Atlanta Falcons to cut Kirk Cousins after $180 million deal that never panned out

By Steven |
 February 25, 2026, NEWS

Two years and $180 million later, the Atlanta Falcons are done with Kirk Cousins. General manager Ian Cunningham told reporters Tuesday at the NFL Scouting Combine that the team will release the veteran quarterback once the new league year officially begins next month.

Cunningham said he had already delivered the news to Cousins directly:

"Just felt that was out of respect for Kirk. What he's done in his career, I owed that to him. We owed that to him to allow him some clarity going into free agency."

Clarity is one way to describe it. Another is the final chapter of one of the NFL's most expensive miscalculations in recent memory.

The deal that signaled trouble from the start

Cousins landed in Atlanta two years ago after the Minnesota Vikings decided it was time to move on, opting instead to draft J.J. McCarthy and sign Sam Darnold. The Falcons rolled out a four-year, $180 million contract with $100 million guaranteed, the kind of commitment that's supposed to define a franchise's direction for half a decade.

Then, roughly a month later, Atlanta selected quarterback Michael Penix Jr. with the eighth overall pick in the NFL Draft.

That sequence tells you everything. You don't spend a top-ten pick on a quarterback if you believe the $180 million guy is your future. The Falcons hedged their own bet before the ink was dry, and the results confirmed every skeptic's suspicion.

The numbers don't lie

In 24 games with Atlanta, Cousins threw 28 touchdowns against 21 interceptions with a 65.0 completion percentage and 5,229 yards. Those aren't franchise quarterback numbers. They're the stat line of a placeholder, an expensive one.

Cousins struggled in his first season and found himself as the backup once Penix took over as the starter earlier than expected. This season, Cousins played in 10 games and started eight of them only because Penix was injured with a partially torn ACL, the third time Penix has sustained such an injury.

So the Falcons now move forward with a young quarterback coming off his third ACL scare and $100 million in guaranteed money walking out the door attached to a player who never delivered. That's not a rebuild. That's damage control.

A cautionary tale in quarterback economics

The NFL's quarterback market has become a game of financial chicken. Teams terrified of being left without a starter overpay for known commodities, then panic when the known commodity turns out to be mediocre in a new system. The Falcons didn't just overpay, they contradicted their own investment almost immediately by drafting Penix.

This is what happens when front offices operate out of fear rather than conviction. You sign the big-name veteran to satisfy the fan base and the media cycle, then quietly acquire the guy you actually believe in a few weeks later. The result is organizational incoherence, a locker room that can read a depth chart, and nine figures spent on a quarterback controversy nobody needed.

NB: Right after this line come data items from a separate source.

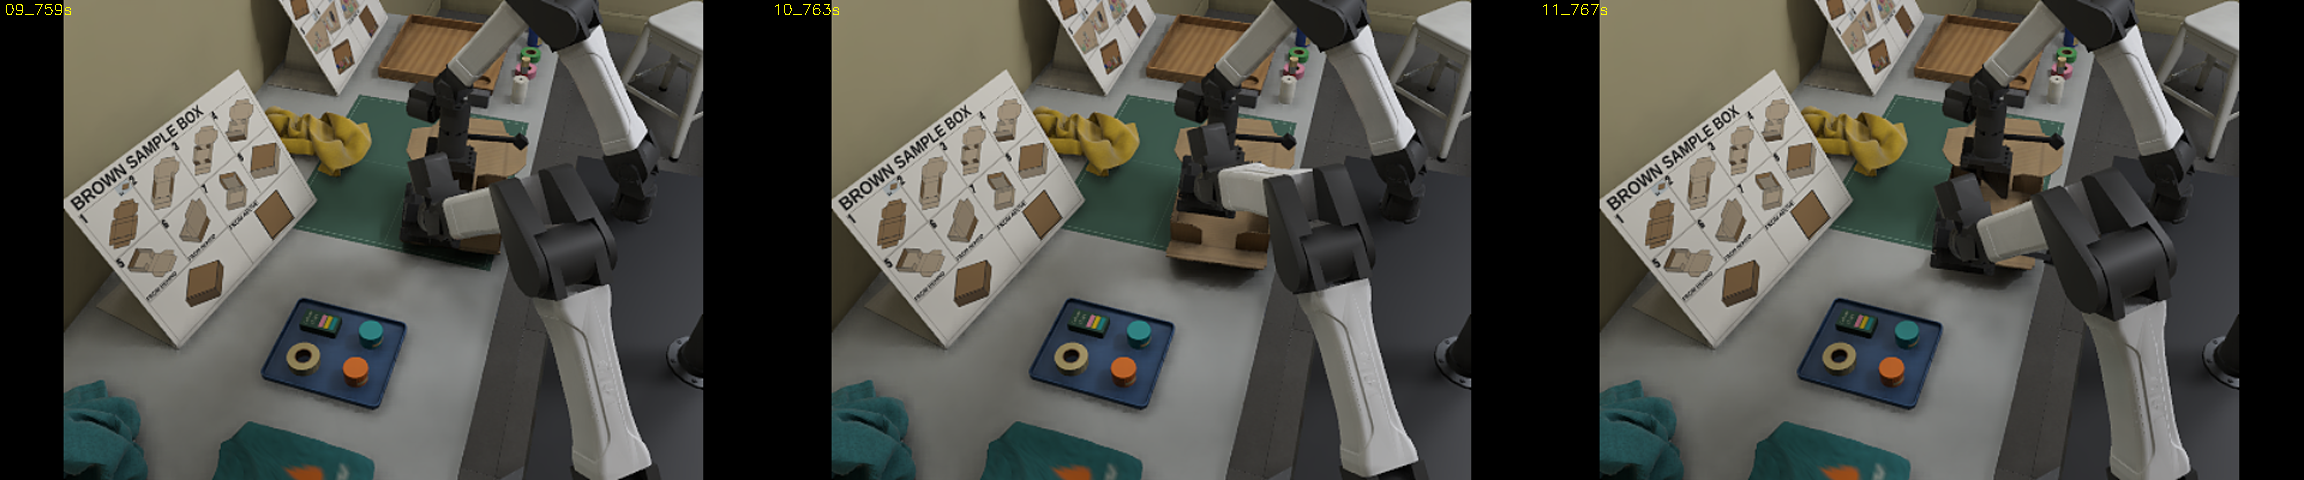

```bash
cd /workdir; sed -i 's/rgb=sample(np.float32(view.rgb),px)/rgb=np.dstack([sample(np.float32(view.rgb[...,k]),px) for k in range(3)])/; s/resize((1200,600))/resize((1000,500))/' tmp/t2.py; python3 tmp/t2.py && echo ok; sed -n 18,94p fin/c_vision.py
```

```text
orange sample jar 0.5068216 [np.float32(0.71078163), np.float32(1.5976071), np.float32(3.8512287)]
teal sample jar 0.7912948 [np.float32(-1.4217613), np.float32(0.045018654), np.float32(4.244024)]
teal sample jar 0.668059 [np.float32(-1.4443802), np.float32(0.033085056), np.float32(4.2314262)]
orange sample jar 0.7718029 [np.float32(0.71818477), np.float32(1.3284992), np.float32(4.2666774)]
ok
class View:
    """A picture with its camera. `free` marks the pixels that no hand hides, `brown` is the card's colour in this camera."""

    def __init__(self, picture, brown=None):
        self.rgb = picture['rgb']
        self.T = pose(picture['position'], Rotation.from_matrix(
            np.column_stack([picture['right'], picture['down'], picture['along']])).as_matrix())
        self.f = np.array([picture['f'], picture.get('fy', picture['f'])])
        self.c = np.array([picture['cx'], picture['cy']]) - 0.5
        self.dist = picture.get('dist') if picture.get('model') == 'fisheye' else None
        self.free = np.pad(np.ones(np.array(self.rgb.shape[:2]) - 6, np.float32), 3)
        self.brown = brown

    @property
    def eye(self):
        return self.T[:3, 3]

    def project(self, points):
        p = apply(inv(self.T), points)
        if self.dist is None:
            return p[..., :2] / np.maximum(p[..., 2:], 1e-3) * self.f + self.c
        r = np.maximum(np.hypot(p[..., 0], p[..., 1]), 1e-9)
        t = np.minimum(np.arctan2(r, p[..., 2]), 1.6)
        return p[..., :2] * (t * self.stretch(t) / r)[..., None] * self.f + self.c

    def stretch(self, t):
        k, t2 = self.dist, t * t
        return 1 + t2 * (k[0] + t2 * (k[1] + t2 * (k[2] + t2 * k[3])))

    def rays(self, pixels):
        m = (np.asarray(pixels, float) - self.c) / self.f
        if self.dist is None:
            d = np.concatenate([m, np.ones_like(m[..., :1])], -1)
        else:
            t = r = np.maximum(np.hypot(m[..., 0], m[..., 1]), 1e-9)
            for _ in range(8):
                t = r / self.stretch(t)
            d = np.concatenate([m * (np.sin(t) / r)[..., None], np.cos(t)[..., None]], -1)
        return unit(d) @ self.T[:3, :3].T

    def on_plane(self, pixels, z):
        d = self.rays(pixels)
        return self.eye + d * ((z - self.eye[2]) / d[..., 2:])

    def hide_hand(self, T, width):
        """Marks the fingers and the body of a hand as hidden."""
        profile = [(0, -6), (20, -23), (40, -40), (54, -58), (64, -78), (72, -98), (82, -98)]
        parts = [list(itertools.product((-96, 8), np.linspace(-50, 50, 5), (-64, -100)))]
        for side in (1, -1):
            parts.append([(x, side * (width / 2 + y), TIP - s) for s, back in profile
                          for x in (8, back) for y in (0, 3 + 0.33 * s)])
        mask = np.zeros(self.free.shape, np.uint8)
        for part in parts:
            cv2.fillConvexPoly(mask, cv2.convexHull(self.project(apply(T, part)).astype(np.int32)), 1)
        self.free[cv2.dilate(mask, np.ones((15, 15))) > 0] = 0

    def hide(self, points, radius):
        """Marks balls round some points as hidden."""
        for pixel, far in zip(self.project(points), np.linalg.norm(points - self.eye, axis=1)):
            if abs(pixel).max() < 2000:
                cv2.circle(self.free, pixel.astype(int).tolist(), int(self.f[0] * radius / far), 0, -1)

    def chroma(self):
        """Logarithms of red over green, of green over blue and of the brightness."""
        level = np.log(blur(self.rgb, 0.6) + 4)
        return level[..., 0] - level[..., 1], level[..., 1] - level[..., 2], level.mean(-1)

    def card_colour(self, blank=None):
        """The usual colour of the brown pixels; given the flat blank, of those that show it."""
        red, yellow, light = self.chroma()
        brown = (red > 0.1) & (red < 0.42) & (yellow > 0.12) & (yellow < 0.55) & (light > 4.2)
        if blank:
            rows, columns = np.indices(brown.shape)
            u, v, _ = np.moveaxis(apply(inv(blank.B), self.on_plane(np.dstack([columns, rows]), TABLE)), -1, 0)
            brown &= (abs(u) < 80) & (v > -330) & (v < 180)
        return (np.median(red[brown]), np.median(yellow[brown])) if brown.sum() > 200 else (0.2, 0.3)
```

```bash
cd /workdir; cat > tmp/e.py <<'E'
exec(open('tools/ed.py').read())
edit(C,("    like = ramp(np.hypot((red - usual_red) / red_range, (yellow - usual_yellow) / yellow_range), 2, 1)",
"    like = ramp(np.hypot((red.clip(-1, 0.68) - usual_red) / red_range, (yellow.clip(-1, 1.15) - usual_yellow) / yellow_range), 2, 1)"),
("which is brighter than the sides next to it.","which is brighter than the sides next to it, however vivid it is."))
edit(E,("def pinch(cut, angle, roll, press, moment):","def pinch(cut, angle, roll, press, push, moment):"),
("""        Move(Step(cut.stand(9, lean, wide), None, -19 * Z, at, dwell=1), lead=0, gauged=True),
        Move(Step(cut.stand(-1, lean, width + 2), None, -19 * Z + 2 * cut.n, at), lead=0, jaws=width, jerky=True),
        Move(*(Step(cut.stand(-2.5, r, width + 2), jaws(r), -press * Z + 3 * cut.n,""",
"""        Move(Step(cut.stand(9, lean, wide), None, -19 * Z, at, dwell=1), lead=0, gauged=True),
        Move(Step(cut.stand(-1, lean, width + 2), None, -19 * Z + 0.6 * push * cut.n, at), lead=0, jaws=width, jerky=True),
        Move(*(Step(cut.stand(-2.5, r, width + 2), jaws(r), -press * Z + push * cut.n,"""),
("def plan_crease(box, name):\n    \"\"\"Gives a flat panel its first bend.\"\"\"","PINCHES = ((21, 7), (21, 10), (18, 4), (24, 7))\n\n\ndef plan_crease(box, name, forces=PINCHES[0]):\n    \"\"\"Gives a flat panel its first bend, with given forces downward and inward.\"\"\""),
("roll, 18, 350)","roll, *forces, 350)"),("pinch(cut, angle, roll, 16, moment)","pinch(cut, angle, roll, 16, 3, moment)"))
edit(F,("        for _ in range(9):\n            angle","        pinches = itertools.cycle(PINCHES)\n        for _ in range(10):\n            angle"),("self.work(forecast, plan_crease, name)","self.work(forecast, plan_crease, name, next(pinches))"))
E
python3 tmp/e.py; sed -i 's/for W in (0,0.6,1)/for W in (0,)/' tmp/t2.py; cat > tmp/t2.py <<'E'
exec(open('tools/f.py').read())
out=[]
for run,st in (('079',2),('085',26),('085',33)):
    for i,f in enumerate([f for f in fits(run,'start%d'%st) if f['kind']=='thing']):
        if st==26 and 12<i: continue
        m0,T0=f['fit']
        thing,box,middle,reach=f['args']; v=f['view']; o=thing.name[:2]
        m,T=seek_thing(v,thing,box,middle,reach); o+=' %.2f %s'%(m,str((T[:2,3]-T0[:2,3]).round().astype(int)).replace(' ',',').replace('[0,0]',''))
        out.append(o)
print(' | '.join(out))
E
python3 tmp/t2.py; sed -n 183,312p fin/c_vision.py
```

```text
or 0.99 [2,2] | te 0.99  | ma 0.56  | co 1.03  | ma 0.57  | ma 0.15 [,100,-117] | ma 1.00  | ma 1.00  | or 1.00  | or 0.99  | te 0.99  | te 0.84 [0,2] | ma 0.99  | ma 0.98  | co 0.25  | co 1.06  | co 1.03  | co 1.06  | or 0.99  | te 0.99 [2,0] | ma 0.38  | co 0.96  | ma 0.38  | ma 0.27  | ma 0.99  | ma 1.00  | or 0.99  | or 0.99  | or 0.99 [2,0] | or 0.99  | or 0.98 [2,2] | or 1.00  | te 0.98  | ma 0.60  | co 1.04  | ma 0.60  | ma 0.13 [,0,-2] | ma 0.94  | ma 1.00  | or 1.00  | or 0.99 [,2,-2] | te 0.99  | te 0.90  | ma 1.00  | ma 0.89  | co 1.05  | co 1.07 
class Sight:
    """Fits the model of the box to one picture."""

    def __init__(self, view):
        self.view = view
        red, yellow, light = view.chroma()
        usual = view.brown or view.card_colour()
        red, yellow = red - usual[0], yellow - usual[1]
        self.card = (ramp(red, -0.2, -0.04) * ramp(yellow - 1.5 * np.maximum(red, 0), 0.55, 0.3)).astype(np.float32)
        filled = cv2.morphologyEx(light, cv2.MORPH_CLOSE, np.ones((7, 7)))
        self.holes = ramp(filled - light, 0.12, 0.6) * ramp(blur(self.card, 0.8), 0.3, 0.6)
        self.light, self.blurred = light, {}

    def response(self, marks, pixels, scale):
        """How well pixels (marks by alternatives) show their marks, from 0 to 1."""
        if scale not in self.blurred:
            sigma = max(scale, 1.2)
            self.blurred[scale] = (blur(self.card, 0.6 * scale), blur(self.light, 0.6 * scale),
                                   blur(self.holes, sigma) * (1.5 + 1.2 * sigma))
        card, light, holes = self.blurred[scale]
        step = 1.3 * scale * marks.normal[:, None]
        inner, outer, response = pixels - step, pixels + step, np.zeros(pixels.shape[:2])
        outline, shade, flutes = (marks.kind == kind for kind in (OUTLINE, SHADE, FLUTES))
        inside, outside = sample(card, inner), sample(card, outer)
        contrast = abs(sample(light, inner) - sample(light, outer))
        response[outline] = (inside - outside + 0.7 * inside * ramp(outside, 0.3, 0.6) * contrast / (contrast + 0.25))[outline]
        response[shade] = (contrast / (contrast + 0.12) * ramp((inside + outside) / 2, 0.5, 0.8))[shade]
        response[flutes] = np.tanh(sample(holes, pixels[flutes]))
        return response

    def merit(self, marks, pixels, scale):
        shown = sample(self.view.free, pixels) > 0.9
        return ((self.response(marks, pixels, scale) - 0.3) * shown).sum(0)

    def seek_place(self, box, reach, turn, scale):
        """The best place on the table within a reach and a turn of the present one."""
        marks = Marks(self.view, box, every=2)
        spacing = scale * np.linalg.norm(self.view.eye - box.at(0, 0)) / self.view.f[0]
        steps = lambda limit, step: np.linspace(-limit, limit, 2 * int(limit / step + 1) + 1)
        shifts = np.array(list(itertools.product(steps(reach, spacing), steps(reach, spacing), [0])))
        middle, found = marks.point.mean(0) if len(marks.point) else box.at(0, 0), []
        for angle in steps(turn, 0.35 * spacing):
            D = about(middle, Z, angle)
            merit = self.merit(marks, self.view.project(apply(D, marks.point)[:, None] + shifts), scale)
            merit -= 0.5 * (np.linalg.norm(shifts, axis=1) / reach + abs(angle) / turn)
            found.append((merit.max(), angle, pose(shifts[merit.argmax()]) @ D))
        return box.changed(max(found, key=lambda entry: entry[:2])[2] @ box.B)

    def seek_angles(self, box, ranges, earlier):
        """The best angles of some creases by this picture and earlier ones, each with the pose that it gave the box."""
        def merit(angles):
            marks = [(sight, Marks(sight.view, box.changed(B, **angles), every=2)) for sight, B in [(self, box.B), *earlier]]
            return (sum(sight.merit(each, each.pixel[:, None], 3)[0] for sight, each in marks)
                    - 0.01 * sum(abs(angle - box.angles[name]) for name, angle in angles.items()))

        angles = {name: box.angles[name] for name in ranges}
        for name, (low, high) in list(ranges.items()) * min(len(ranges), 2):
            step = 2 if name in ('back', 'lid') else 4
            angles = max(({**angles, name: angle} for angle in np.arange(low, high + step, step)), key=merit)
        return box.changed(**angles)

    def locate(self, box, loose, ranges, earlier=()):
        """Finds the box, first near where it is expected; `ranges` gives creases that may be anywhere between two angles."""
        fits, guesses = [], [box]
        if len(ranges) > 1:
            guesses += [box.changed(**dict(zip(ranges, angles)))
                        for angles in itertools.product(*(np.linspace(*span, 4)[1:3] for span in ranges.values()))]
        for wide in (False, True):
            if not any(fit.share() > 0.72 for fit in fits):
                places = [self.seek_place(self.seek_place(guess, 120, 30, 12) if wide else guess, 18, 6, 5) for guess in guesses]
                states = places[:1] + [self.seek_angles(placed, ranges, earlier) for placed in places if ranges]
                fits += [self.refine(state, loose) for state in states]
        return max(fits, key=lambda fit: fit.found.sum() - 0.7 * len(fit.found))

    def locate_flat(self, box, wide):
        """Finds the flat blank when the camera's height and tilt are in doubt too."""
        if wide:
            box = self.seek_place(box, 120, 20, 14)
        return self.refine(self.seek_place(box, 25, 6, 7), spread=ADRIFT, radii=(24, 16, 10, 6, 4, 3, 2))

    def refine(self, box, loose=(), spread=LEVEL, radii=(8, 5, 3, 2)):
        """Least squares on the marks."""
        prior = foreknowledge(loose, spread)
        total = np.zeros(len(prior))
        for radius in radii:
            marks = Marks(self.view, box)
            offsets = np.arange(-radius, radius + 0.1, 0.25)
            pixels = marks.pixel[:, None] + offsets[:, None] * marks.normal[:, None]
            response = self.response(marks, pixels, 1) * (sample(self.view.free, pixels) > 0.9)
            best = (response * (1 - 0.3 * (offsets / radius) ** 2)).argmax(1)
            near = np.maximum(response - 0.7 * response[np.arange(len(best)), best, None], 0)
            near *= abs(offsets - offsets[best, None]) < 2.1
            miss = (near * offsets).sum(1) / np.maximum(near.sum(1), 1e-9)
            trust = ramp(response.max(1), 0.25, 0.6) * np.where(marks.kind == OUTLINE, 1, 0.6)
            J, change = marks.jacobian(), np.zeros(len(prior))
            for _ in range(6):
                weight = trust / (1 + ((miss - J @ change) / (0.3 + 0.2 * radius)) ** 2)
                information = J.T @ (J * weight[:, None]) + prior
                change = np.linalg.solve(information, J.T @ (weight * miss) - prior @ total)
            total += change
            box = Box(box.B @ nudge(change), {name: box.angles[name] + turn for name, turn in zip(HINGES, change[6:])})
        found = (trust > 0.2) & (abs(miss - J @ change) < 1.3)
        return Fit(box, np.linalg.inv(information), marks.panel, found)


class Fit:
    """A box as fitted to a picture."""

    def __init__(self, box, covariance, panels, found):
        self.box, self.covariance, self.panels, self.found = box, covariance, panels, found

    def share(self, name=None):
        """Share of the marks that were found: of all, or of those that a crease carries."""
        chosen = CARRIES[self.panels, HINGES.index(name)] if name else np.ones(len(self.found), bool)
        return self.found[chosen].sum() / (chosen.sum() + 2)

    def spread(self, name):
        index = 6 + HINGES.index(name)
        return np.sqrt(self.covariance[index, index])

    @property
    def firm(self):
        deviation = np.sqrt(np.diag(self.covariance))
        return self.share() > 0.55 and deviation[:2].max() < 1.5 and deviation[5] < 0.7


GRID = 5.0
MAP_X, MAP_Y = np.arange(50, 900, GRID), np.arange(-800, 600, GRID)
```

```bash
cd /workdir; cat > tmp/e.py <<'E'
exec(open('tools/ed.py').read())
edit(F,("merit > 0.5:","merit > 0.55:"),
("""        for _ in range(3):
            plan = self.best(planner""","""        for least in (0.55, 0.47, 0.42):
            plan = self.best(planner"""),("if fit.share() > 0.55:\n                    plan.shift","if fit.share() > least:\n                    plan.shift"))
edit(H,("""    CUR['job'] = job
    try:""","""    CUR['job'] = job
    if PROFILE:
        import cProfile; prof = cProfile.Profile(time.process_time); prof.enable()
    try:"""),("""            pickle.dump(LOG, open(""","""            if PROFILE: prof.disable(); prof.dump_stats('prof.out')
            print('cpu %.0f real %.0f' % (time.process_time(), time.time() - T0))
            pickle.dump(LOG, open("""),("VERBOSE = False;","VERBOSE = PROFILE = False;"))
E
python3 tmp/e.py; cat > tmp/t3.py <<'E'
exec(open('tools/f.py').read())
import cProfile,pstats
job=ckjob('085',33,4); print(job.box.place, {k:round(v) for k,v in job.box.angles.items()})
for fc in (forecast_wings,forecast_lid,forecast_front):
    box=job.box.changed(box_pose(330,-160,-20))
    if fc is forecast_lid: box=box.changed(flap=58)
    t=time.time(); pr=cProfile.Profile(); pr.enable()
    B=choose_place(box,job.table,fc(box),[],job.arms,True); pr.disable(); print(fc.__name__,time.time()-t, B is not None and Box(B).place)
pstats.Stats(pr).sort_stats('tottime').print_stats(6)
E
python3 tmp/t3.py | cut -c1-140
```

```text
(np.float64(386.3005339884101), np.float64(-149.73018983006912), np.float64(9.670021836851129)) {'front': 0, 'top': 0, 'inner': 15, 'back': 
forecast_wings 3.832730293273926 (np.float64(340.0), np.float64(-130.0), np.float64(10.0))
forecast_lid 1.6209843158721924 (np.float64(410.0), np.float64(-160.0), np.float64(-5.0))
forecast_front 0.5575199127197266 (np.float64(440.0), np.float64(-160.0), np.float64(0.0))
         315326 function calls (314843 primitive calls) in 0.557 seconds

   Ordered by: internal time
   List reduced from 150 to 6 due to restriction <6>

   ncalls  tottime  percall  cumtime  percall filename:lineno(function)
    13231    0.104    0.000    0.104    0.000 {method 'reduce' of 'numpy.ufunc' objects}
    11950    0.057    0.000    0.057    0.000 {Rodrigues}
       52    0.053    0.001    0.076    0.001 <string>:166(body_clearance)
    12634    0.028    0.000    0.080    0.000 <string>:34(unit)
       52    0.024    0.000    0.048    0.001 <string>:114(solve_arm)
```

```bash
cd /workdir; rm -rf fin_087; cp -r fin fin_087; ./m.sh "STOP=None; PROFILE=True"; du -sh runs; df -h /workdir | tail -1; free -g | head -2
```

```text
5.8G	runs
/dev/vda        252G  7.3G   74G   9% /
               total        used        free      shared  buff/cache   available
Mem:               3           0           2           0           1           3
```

Minnesota, for its part, moved on from Cousins and charted its own course. Atlanta absorbed the cost of that decision, literally.

What comes next

Cousins will hit free agency with a résumé that's hard to categorize. He's a veteran with years of starting experience and enough arm talent to attract interest, but the Atlanta tape won't help his asking price. At 24 games with the Falcons producing more interceptions than touchdowns relative to expectations, suitors will approach with caution.

For Atlanta, the path forward runs through Penix, a talented but injury-prone quarterback whose durability is a legitimate question mark after three ACL injuries. The Falcons appear unconcerned, or at least willing to bet on upside over the certainty they just spent $100 million failing to secure.

Cunningham framed the release as respect. And maybe it is. But respect doesn't explain how a franchise committed $180 million to a quarterback and started shopping for his replacement before the first snap. That's not a plan gone wrong. That's two plans running simultaneously, hoping one of them works.

Atlanta just found out which one survived. The expensive one didn't.